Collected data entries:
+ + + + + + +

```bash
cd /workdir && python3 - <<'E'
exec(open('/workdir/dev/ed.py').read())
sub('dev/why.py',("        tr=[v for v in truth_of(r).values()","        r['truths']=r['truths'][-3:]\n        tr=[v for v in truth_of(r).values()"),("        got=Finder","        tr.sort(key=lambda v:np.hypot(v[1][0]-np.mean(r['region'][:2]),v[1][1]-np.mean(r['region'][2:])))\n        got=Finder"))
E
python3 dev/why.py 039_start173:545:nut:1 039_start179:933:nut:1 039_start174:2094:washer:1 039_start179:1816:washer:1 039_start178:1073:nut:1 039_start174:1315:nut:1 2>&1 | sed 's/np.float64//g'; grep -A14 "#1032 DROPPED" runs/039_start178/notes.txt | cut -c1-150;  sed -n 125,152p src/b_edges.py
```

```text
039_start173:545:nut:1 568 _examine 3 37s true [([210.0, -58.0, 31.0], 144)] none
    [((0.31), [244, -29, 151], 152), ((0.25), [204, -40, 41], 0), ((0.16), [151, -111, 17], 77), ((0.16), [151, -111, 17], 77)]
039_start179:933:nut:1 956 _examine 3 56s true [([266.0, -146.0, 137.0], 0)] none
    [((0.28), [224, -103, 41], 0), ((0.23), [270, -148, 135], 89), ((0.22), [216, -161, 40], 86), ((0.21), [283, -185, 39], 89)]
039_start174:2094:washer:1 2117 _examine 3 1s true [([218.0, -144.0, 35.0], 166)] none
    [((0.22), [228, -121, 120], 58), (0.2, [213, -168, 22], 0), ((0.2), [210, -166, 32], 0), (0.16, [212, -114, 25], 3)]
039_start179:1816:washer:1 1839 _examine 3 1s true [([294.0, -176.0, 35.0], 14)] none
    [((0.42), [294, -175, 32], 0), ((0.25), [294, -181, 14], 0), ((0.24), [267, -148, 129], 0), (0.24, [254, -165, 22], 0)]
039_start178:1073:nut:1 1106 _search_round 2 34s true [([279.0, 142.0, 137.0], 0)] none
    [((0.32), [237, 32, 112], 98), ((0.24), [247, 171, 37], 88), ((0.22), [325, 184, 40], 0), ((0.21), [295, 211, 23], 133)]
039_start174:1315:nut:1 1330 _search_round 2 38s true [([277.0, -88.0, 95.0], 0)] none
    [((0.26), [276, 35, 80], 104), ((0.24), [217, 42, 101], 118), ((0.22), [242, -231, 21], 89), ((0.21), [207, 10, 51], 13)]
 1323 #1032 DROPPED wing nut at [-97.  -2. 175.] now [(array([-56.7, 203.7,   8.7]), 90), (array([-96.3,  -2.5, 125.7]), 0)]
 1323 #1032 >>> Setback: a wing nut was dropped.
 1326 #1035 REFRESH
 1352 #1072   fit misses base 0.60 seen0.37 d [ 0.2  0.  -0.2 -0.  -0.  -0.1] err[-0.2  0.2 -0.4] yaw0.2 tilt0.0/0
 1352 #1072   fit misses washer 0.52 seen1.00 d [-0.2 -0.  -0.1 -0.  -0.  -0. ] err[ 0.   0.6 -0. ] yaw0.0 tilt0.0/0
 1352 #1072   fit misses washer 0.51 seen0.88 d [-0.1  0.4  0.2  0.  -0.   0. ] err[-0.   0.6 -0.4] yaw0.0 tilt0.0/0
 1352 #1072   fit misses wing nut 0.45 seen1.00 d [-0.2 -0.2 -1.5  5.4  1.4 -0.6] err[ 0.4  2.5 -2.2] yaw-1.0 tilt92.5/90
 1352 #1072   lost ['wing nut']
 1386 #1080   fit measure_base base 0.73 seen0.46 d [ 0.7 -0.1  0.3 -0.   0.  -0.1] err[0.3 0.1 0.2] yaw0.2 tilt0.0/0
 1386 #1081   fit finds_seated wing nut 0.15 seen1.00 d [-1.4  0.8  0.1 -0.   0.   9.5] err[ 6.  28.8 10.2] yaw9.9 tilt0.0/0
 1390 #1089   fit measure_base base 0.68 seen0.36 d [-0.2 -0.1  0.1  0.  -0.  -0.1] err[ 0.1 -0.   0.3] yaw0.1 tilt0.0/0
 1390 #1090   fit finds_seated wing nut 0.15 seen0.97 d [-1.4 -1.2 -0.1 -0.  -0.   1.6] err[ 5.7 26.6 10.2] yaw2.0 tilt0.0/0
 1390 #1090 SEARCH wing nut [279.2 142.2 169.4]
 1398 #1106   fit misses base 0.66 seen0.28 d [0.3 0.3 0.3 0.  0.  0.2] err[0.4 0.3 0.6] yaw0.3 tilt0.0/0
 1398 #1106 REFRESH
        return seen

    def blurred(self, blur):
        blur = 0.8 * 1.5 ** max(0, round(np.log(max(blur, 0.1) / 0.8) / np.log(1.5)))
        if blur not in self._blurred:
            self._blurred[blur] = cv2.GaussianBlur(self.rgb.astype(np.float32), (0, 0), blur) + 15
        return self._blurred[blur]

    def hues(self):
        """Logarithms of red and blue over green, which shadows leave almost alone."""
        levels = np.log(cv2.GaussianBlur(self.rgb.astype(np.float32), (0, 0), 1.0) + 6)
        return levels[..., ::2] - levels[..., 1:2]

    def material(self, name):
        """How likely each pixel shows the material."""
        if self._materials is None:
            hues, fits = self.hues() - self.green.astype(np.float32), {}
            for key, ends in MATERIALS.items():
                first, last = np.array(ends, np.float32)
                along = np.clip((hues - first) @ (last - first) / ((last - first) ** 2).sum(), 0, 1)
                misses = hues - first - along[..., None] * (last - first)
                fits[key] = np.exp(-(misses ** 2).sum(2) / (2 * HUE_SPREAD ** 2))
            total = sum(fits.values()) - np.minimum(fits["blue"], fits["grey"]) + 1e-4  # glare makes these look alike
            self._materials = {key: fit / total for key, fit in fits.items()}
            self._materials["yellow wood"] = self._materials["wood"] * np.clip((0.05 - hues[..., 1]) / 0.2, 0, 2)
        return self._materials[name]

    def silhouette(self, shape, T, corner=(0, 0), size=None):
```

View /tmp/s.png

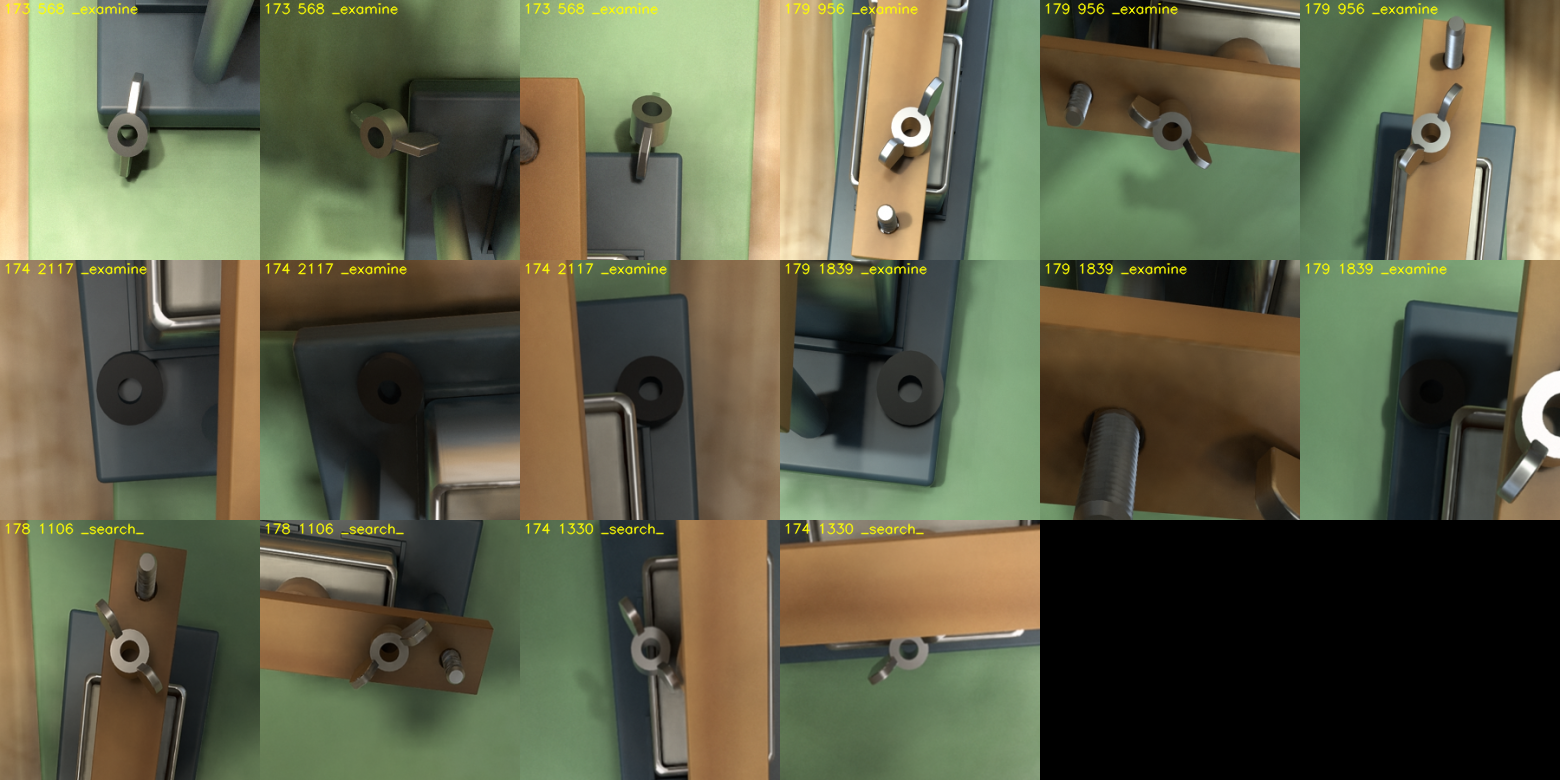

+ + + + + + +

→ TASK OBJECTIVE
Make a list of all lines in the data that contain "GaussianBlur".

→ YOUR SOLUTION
            self._blurred[blur] = cv2.GaussianBlur(self.rgb.astype(np.float32), (0, 0), blur) + 15
        levels = np.log(cv2.GaussianBlur(self.rgb.astype(np.float32), (0, 0), 1.0) + 6)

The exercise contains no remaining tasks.